Der Text seiner Stellungnahme wurde im traditionalistischen französischen ‘Forum
Catholique’ publiziert.
Darin berichtet Pater Ribeton, daß der Erzbischof von Lyon der Bruderschaft
eine „provisorische Lösung“ vorgeschlagen habe. Diese sei von der Petrusbruderschaft angenommen worden.
Damit könne man das Apostolat in Lyon fortsetzen – so Pater Ribeton.
Der neue Ort befindet sich in
Francheville am westlichen Stadtrand von Lyon – ungefähr 11 Kilometer vom Zentrum entfernt.
Dort werden
die Priester der Bruderschaft die Messe in der Kapelle des Hauses Saint-Padre Pio zelebrieren.
Im neuen
Haus wird auch das von den Konstitutionen vorgesehene Gemeinschaftsleben wieder aufgenommen.
Die neue
Gemeinschaft scheint aus zwei Priestern zu bestehen, Pater Frédéric Roseau und Pater Benoît Maître.

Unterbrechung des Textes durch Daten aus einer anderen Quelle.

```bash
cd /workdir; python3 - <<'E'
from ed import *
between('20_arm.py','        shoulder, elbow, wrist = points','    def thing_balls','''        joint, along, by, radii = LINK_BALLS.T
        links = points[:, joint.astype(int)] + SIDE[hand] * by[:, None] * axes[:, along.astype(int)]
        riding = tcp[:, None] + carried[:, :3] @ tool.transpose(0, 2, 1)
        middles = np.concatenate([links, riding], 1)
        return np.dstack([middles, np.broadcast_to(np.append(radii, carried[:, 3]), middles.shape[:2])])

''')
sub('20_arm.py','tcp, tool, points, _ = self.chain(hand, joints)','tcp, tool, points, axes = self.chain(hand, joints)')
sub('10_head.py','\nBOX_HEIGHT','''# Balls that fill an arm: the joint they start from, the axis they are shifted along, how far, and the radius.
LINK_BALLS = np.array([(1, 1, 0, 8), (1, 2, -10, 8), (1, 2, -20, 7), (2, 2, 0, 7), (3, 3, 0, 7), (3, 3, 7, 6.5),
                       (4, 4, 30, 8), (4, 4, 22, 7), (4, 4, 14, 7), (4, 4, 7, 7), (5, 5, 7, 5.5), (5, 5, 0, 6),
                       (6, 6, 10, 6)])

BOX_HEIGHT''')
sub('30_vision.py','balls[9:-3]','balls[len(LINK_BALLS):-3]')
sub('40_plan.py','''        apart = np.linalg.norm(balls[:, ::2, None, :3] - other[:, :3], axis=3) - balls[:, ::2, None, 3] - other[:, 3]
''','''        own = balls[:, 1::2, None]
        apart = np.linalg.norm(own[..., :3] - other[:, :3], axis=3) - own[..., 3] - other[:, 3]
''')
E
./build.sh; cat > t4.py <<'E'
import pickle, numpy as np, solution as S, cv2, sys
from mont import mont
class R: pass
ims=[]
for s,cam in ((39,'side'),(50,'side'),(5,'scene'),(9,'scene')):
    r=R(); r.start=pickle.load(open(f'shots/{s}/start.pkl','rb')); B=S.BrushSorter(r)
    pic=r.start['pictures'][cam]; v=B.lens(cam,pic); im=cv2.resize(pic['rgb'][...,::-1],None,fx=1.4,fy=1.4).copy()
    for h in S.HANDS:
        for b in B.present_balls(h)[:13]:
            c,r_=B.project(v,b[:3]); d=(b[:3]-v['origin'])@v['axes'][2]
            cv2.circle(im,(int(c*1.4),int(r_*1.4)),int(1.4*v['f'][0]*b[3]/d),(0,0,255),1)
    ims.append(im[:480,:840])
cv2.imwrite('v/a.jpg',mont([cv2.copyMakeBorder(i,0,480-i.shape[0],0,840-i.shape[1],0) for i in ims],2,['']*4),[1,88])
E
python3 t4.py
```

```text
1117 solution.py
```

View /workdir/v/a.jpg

Die beiden Geistlichen zogen am vergangenen Samstag in das Haus ein.
Die Kapelle des Hauses umfaßt
96 Sitzplätze.
An der gestrigen Sonntagsmesse nahmen 160 Erwachsene und Jugendliche teil. Viele fanden
in der Kapelle keinen Platz.
„Die Petrusbruderschaft dankt seiner Eminenz, dem Kardinal Barbarin, für
seine Sorge“ – heißt es in der offiziellen Erklärung von Pater Ribeton.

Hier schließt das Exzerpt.